Book description
The enormously wealthy Durie family occupies a gigantic baroque
turn-of-the-century mansion on Manhattan's Upper East Side. The family,
whose fortune was established in Colonial times, is traditionally shy of
all public notice and proud that no scandal has ever touched its name.
Newly married Michael and Amy Lloyd, bright young teachers in a private
school, suddenly find themselves unemployed and apparently unemployable.
When all cash and credit are gone, Michael and Amy decide to take up
positions on the Durie household staff. But as the Lloyds learn to cope
with their positions as servants they slowly become aware that the
seventy-year-old matriarch Margaret Durie is, for her own unexplained
reasons, enlisting them as her helpless accomplices in a subtly designed
series of events that will ultimately lead to a thunderous scandal . . .
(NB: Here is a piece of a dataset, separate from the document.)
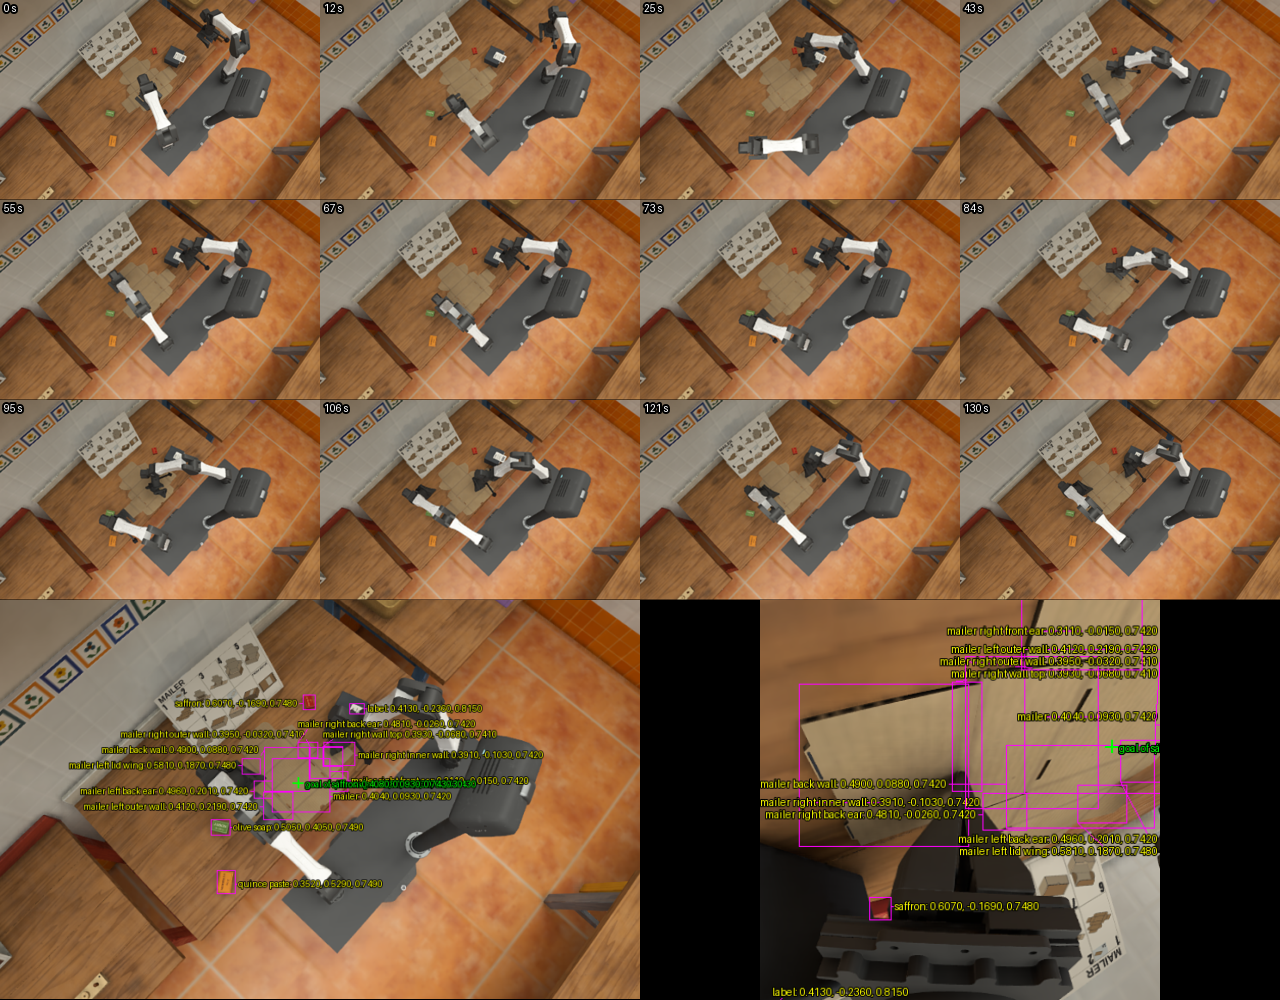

and a ghastly death. Stanley Ellin was born in Brooklyn, New York, and
educated at Brooklyn College. He worked as a teacher, a steelworker and
a dairy farmer and served in the US Army in World War Two before
becoming a full-time writer in 1946. His first published short story,
The Speciality of the House
, won him a special Ellery Queen Award. He won two Edgar Awards for
short stories, as well as one for The Eighth Circle
, and the Grand Prix de la Littérature Policière for Mirror, Mirror
on the Wall
. In 1980 he was made a Grand Master of the Mystery Writers of America.